The court overrules Objection No. 1.
LEGAL STANDARD
The purpose of a motion for summary judgment or summary
adjudication “is to provide courts with a mechanism to cut through the parties’
pleadings in order to determine whether, despite their allegations, trial is in
fact necessary to resolve their dispute.”
(Aguilar v. Atlantic Richfield Co.
(2001) 25 Cal.4th 826, 843.) “Code
of Civil Procedure section 437c, subdivision (c), requires the trial judge to
grant summary judgment if all the evidence submitted, and ‘all inferences
reasonably deducible from the evidence’ and uncontradicted by other inferences
or evidence, show that there is no triable issue as to any material fact and
that the moving party is entitled to judgment as a matter of law.” (Adler
v. Manor Healthcare Corp. (1992) 7 Cal.App.4th 1110, 1119.)

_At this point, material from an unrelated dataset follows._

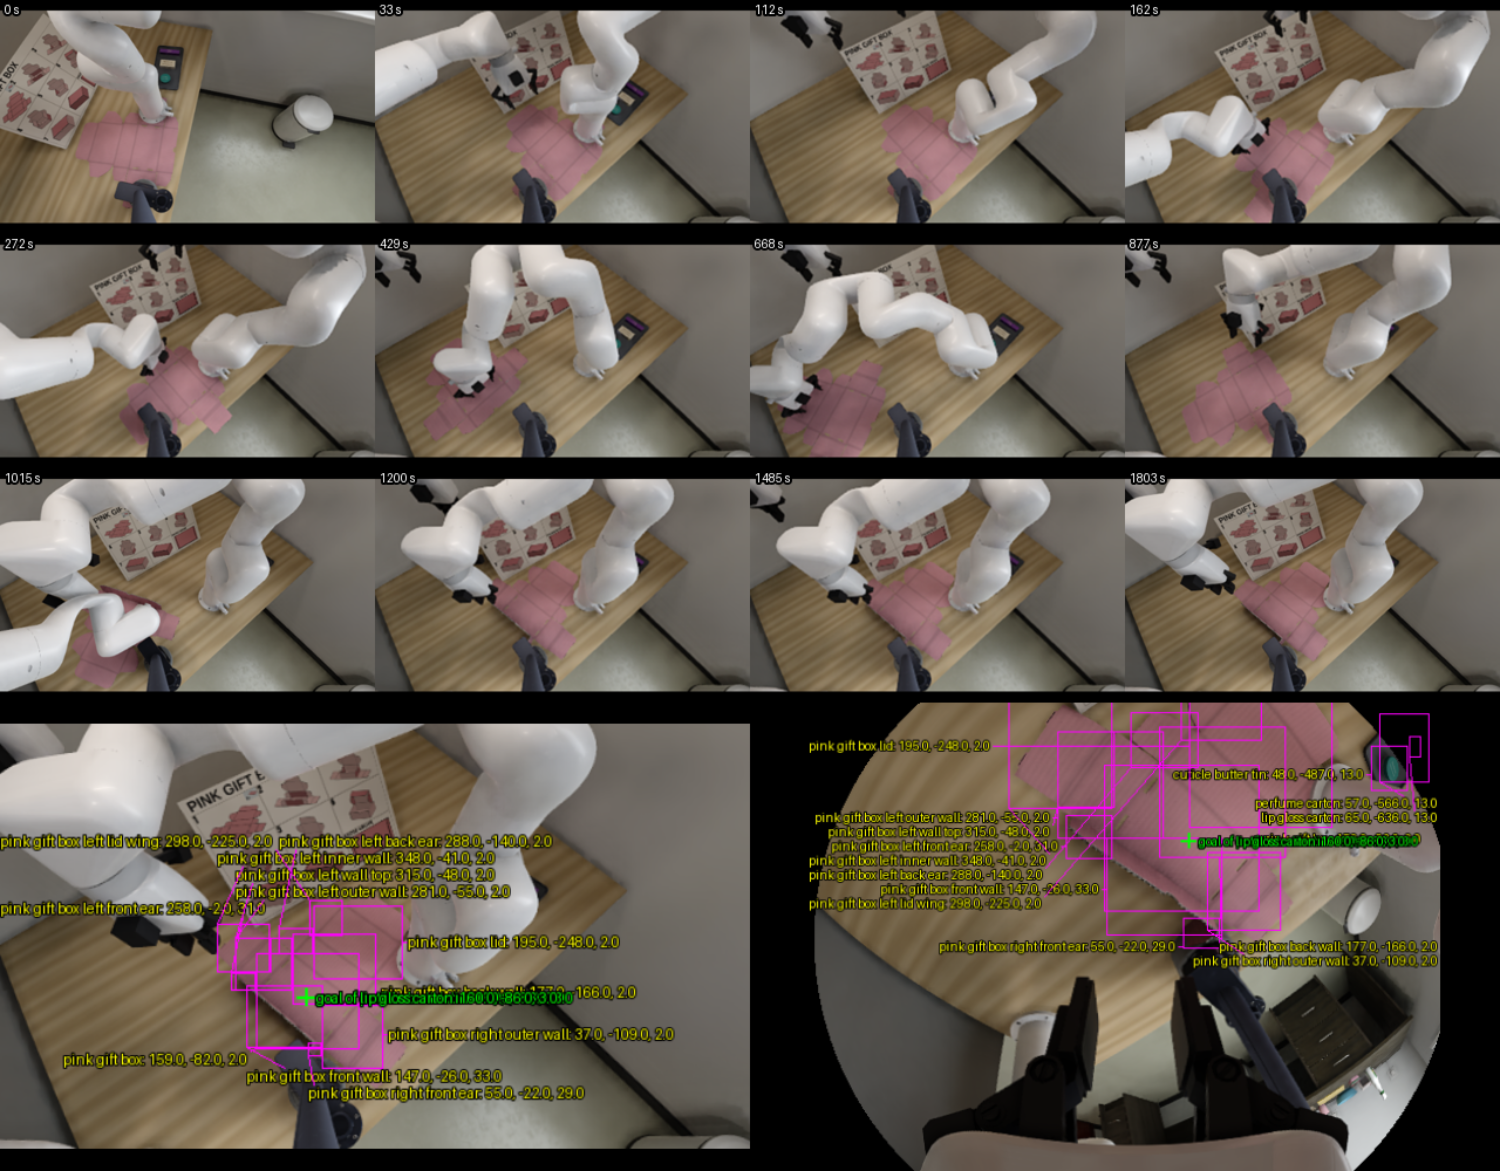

“On a motion for summary judgment, the initial burden is always on
the moving party to make a prima facie showing that there are no triable issues
of material fact.” (Scalf v. D.B. Log Homes, Inc. (2005) 128 Cal.App.4th 1510,
1519.) A defendant or cross-defendant
moving for summary judgment or summary adjudication “has met his or her burden
of showing that a cause of action has no merit if the party has shown that one
or more elements of the cause of action . . . cannot be established, or that
there is a complete defense to the cause of action.” (Code Civ. Proc.,
§ 437c, subd. (p)(2).) “Once the
defendant or cross-defendant has met that burden, the burden shifts to the
plaintiff or cross-complainant to show that a triable issue of one or more
material facts exists as to the cause of action or a defense thereto.” (Code Civ. Proc., § 437c, subd. (p)(2).) “If the plaintiff cannot do so, summary
judgment should be granted.” (Avivi v. Centro
Medico Urgente Medical Center (2008) 159 Cal.App.4th 463, 467.) “When deciding whether to grant summary
judgment, the court must consider all of the evidence set forth in the papers
(except evidence to which the court has sustained an objection), as well as all
reasonable inferences that may be drawn from that evidence, in the light most
favorable to the party opposing summary judgment.” (Id. at
p. 467; Code Civ. Proc., § 437c, subd. (c).)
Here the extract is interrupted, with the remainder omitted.